Despite the obvious stylistic change in the new music, the essence of song- writing and creating melodies is something that Tyler counts as a strong suit thanks to his upbringing in a musical household. He credits his father, a pianist who went to Julliard, with putting the musical bug in his ear at a young age.
“I grew up under the piano, literally,” Tyler recalls. “... When they brought me home from the hospital I was put— apartments back then were an 8 by 10 living room. That was it. ... My father would play piano ... and then go off and have his teaching ... so I grew up listening to the notes of music. So melody has always been my forte.”
The scaled down shows of this tour are giving Tyler the chance to connect with fans in a way that he hasn’t been able to since the early days of Aerosmith. Rather than simply hit the stage and run through a set list, Tyler will be engaging the audience in a storyteller fashion, offering insight into his song- writing and the genesis for some of his biggest hits. That level of intimacy is no accident and something that Tyler feels is essential to the spirit of this tour.
“The last time we did small venues was like at the end of that first run of Aerosmith, about ’81, ’82, ’83. ... The band started breaking up and [there was] a lot of drug use and drinking too much. But, interestingly enough, Aerosmith even in its heyday ... we’ve done a lot of small venues. I always love them. The words come up, ‘business’ and ‘money,’ which I hate to hear because I never really cared about it. I always went with my heart.
“But it’s not viable to get your crew and load in and do a 2,000-seater. It’s just not cost effective. I prefer them. I like playing a small venue where I look out and everybody’s close as opposed to 20,000 when they’ve got a big barricade. ... I can’t see or feel the people. So, it’s a very living room thing to play small venues. And it’s a little bit more personal. It feeds that side of me that grew again after I did Idol. You can do the large venues, 40-, 80,000 a whack and you get kind of jaded. And then you do something like Idol and it’s 40 million people watching you and you’re actually answering something quietly and thoughtfully and giving your opinion about something.
“So this whole thing, Out on a Limb Tour, I get to talk to people and be up close and personal.”
As Tyler reintroduces himself to his fans in this new light, he seems to be looking forward to the puzzlement that his newfound musical journey has taken him on. But make no mistake, he’s confident they will wind up fully along for the ride with him.

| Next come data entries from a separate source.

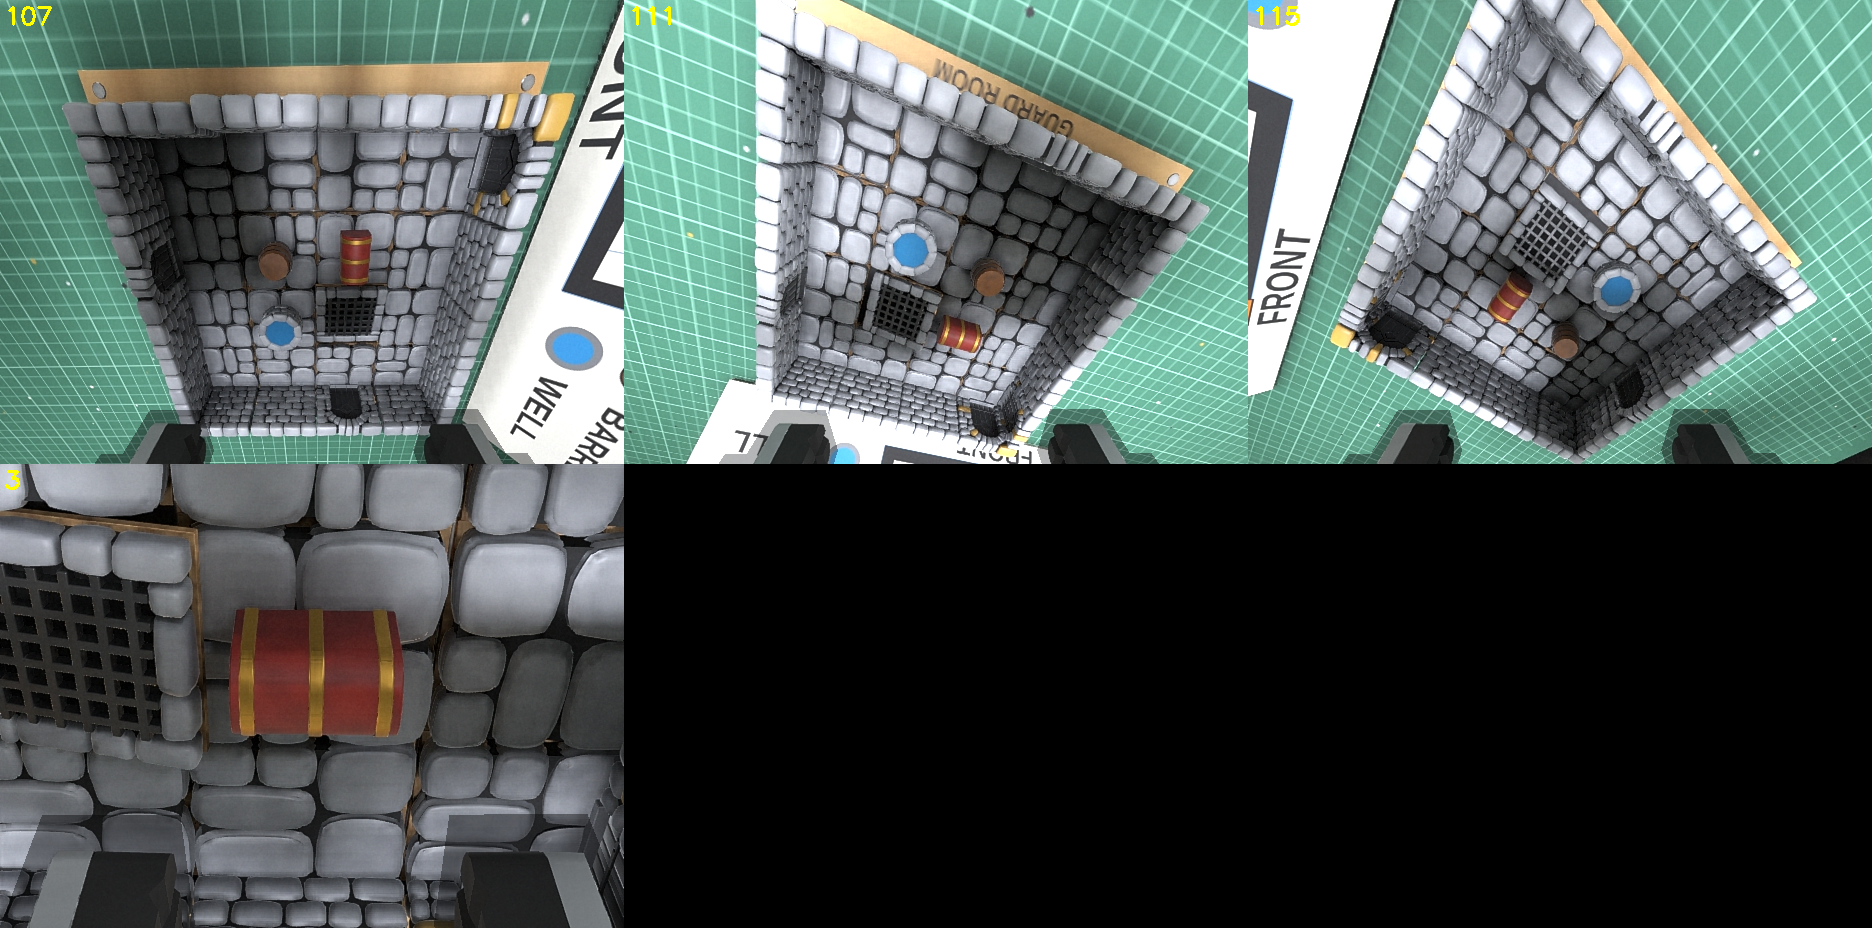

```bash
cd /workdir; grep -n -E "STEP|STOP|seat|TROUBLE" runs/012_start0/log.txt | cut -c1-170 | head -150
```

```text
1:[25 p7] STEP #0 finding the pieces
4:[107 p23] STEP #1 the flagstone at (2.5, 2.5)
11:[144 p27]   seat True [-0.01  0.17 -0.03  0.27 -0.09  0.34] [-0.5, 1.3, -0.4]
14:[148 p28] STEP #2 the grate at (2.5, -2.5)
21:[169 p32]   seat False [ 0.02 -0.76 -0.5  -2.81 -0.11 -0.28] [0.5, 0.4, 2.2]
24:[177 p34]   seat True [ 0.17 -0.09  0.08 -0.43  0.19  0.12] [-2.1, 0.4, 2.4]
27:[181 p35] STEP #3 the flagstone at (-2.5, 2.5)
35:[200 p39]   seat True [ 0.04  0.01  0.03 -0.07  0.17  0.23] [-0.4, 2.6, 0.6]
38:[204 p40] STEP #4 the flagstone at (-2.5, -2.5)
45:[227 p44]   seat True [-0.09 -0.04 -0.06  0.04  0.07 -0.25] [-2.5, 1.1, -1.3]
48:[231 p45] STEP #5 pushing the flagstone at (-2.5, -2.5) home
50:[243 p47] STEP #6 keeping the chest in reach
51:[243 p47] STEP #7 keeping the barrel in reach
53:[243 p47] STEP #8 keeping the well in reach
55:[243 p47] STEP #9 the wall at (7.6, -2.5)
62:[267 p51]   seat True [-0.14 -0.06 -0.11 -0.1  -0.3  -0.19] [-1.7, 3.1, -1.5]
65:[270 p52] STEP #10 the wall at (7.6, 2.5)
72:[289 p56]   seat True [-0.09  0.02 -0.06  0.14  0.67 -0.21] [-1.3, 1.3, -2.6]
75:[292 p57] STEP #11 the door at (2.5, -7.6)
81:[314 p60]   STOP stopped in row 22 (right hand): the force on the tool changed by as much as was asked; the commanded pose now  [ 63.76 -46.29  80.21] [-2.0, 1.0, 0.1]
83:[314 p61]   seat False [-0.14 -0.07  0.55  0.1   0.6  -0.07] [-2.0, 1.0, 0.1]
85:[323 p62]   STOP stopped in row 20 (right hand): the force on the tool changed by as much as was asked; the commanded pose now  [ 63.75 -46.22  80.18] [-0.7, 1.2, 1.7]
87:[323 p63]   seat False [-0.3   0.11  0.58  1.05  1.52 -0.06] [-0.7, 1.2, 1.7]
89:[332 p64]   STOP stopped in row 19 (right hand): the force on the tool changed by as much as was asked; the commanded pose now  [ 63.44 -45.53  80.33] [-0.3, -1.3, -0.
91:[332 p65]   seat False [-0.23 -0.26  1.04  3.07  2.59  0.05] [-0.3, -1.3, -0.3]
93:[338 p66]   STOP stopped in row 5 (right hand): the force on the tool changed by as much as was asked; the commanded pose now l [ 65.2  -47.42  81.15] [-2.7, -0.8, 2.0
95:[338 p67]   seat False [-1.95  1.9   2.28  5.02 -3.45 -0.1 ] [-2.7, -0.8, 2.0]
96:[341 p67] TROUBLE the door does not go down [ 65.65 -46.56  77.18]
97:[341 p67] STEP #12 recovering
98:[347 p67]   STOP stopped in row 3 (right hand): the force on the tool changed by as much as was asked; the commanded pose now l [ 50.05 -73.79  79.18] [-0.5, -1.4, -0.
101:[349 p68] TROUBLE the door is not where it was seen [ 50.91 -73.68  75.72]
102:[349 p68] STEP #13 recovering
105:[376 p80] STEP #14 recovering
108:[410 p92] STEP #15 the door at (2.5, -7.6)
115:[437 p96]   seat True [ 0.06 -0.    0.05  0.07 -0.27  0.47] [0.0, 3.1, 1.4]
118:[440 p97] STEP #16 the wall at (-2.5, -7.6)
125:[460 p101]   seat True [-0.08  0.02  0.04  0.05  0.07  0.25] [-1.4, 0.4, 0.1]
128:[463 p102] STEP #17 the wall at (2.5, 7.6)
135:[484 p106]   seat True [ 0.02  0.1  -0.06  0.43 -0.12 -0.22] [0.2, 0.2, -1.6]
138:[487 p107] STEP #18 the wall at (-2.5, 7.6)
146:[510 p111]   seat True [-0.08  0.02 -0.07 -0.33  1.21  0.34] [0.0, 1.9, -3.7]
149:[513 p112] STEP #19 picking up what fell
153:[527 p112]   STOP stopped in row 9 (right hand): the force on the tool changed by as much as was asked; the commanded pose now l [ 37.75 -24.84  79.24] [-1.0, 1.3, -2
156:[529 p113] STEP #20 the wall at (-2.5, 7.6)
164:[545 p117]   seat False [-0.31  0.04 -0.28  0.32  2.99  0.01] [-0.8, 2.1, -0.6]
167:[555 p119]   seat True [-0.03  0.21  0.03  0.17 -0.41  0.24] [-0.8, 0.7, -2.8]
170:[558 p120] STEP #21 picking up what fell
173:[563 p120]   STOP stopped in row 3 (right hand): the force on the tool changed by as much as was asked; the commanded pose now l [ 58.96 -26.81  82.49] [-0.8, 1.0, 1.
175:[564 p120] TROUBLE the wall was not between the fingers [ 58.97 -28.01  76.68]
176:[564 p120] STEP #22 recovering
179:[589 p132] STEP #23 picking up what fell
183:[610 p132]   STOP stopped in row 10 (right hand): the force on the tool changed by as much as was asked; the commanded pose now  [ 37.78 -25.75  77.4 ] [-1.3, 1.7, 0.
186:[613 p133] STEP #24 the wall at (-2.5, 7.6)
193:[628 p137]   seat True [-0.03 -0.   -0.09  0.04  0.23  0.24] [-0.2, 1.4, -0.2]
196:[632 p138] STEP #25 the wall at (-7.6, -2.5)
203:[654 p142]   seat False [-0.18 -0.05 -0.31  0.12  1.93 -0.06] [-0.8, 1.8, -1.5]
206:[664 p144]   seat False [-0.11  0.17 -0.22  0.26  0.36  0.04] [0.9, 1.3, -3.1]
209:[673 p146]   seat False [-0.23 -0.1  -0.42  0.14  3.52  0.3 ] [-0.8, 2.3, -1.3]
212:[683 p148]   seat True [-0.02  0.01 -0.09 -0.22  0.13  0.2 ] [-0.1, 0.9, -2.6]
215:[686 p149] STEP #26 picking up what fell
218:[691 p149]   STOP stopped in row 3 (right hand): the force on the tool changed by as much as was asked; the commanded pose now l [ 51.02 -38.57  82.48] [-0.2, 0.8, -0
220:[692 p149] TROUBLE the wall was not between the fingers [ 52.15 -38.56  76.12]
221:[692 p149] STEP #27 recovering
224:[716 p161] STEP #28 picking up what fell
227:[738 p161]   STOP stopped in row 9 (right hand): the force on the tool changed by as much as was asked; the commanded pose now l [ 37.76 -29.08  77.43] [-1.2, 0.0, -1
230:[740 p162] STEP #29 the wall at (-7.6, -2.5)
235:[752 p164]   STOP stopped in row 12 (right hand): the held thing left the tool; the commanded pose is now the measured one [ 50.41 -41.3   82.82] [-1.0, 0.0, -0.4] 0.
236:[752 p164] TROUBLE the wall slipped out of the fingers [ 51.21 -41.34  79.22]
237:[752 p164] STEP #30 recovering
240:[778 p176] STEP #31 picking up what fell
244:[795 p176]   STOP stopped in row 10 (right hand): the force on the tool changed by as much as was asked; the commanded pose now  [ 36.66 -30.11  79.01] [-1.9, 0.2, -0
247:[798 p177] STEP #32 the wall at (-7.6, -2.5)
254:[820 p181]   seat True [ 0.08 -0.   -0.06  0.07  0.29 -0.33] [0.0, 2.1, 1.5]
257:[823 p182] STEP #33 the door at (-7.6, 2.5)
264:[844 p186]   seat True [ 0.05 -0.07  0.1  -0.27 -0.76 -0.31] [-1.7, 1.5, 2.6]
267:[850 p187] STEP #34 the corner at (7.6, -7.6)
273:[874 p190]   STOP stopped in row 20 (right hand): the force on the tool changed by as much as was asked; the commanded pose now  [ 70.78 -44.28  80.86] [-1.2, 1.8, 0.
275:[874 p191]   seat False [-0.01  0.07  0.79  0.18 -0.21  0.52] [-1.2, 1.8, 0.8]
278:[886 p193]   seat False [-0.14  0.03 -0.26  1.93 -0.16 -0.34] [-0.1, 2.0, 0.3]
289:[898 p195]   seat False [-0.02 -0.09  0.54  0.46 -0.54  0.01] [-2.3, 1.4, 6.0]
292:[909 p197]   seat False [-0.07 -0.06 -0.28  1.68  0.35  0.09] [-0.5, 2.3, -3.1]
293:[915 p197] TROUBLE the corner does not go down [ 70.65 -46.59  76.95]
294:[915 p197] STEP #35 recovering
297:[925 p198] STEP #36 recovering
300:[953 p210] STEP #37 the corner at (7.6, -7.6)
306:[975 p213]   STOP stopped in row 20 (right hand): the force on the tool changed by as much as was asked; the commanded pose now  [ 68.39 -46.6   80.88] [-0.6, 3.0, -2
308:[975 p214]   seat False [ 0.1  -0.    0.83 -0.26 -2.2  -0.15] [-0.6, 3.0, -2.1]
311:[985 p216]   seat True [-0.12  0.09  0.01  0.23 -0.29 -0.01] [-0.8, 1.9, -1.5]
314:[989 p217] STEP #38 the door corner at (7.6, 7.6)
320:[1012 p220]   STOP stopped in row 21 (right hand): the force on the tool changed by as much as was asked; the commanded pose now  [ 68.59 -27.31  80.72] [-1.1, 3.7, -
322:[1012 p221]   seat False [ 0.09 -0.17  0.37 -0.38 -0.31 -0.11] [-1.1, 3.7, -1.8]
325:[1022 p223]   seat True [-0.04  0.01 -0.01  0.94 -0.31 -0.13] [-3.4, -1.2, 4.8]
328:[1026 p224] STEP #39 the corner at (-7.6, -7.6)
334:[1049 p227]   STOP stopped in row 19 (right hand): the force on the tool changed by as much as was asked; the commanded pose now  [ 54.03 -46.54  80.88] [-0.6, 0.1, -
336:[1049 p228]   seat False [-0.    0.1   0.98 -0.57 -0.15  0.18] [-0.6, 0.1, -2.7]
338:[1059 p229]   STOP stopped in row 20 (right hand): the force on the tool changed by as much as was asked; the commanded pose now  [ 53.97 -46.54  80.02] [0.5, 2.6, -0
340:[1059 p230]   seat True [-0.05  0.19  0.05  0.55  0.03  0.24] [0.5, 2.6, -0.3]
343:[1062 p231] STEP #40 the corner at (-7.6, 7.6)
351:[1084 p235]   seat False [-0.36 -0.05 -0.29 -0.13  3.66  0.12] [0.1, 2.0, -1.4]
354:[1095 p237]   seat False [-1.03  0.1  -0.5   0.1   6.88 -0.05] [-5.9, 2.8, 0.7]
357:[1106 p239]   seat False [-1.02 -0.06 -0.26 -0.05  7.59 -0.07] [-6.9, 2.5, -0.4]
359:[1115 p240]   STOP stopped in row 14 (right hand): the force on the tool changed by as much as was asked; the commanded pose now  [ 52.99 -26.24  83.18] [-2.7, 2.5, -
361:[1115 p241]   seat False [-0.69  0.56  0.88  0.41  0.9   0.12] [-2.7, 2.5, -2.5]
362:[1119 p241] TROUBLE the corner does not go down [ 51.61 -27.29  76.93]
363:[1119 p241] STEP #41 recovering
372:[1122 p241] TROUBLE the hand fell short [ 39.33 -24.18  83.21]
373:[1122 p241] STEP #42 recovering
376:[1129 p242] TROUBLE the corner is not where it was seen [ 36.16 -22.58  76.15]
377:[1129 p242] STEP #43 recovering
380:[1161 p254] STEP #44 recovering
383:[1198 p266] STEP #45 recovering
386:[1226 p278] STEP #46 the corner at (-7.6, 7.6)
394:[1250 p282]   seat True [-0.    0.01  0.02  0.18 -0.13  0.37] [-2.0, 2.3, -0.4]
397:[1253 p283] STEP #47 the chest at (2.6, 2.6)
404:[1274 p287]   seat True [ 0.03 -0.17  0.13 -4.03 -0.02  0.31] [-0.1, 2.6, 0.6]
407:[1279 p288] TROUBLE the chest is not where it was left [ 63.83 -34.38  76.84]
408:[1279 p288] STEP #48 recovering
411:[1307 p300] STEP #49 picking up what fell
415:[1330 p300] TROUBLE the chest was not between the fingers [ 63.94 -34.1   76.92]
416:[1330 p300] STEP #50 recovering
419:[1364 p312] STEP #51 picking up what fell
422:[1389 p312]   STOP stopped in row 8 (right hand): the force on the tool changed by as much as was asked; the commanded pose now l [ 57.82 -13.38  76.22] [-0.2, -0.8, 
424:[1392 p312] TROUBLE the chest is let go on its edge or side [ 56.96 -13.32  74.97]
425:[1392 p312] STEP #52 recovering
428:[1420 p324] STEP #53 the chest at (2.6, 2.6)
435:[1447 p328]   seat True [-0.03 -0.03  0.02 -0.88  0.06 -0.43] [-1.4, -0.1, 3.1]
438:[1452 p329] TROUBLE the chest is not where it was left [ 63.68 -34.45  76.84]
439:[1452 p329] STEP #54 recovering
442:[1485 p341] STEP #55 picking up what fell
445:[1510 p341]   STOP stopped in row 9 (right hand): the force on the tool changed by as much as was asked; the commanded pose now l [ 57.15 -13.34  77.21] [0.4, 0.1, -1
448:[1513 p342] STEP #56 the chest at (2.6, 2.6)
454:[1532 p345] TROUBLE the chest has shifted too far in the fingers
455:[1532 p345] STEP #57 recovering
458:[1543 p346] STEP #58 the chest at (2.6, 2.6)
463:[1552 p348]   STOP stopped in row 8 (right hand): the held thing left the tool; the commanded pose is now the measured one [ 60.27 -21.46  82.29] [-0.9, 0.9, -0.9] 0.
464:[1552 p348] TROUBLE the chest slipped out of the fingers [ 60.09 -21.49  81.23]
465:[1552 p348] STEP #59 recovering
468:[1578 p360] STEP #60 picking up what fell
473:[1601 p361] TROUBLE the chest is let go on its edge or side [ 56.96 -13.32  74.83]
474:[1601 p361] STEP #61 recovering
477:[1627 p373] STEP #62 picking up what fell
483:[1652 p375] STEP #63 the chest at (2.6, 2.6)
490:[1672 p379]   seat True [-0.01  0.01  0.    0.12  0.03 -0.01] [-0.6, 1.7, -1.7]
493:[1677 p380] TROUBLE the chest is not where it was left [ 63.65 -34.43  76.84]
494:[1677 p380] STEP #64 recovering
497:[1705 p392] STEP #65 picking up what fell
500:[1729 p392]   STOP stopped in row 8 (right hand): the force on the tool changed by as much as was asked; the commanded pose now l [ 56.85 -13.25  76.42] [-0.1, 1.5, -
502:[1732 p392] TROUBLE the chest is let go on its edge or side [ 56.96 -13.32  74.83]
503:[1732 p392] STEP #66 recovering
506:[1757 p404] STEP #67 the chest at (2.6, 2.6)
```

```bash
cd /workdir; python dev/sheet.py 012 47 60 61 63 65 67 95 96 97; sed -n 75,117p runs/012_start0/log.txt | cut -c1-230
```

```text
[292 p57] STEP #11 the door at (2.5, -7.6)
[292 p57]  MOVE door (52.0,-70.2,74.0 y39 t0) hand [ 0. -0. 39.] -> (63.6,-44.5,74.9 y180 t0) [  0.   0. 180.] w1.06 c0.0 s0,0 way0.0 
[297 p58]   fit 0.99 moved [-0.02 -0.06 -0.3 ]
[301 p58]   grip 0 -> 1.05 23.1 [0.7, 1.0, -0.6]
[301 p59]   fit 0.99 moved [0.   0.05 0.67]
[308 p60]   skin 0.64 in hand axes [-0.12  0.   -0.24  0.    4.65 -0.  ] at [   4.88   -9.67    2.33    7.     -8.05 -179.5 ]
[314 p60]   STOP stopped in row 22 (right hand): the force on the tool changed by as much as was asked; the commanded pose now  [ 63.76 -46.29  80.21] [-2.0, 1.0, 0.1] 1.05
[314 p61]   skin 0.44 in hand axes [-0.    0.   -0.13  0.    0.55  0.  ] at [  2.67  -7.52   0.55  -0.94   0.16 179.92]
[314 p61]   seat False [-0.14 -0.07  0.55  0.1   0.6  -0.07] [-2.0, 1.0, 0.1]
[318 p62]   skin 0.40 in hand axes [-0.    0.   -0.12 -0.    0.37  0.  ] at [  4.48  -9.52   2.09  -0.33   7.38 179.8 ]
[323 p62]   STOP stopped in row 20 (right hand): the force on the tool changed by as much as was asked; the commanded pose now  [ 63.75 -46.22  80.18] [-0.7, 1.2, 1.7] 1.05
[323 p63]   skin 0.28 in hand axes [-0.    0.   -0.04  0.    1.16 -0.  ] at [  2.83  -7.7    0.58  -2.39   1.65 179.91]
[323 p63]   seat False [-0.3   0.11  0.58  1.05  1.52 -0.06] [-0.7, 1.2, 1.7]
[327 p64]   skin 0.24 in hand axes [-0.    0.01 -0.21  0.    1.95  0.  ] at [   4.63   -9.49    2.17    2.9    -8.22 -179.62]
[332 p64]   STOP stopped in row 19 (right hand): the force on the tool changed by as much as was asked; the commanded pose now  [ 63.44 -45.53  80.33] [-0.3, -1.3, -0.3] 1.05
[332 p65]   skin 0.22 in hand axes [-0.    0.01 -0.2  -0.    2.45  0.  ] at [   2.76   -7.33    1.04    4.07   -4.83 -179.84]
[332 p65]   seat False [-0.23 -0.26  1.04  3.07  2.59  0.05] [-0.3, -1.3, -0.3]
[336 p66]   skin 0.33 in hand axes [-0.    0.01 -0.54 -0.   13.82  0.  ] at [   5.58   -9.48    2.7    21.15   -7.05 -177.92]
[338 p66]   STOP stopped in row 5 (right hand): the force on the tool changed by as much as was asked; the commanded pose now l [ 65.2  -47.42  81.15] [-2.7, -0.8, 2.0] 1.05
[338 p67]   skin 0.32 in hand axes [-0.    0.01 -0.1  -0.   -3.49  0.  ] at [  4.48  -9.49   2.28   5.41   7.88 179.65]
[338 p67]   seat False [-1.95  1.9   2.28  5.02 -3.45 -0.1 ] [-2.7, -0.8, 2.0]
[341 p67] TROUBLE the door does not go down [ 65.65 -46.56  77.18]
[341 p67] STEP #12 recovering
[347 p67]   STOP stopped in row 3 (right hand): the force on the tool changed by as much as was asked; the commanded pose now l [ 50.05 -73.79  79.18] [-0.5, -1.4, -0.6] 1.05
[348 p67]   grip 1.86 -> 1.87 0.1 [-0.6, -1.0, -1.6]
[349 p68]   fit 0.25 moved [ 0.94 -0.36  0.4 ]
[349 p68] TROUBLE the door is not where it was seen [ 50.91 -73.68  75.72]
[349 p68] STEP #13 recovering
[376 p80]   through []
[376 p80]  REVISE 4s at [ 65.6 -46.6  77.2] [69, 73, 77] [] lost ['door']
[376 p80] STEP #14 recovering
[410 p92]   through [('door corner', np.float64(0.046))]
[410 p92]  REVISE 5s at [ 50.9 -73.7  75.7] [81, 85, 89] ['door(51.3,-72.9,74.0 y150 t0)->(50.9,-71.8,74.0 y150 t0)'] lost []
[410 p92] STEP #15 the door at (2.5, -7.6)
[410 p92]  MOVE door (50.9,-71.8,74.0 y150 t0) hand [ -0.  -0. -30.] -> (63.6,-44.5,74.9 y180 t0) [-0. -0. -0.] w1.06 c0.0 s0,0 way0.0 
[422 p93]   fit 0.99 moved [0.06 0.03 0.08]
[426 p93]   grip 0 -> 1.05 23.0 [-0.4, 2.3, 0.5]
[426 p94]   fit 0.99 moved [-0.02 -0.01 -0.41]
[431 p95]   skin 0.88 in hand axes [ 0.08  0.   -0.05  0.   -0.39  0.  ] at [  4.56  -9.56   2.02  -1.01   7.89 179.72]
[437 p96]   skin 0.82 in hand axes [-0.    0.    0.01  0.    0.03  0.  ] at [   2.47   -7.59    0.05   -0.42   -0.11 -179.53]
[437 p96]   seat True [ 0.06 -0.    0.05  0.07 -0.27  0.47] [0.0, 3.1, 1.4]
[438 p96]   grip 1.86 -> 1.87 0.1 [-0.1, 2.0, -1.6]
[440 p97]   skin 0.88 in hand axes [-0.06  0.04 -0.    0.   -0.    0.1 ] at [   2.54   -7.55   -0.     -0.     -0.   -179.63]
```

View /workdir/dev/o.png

“I didn’t know what was going to happen when Aerosmith first made it. But I did notice the looks on people’s faces when they kind of liked it. And I’m just looking forward to that again,” Tyler says.
“[It’s] Steven Tyler out on a limb but I’m really nothing without that band and I’m nothing without Aerosmith and I’m nothing without my sobriety and I’m nothing without a lot of things. So this whole damn thing is a ‘we’ thing.”
Of course, it’s Tyler’s name on the marquee, so while it may be a group effort, he stands front and center to hear the feedback, both good and bad. At least that much of the process feels familiar to him.
“I love it when somebody—and, more often than not, when you feel risk it’s because people aren’t thinking, they’re just doing it. And they’re willing to take a risk. And so, that’s kind of like—it’s kind of like what I do. And interestingly enough, I piss a lot of people off. But when it comes to music and jumping in and doing stuff like that and new stuff, it better speak for itself.”
Published (and copyrighted) in South Jersey Magazine, Volume 13, Issue 6 (September, 2016).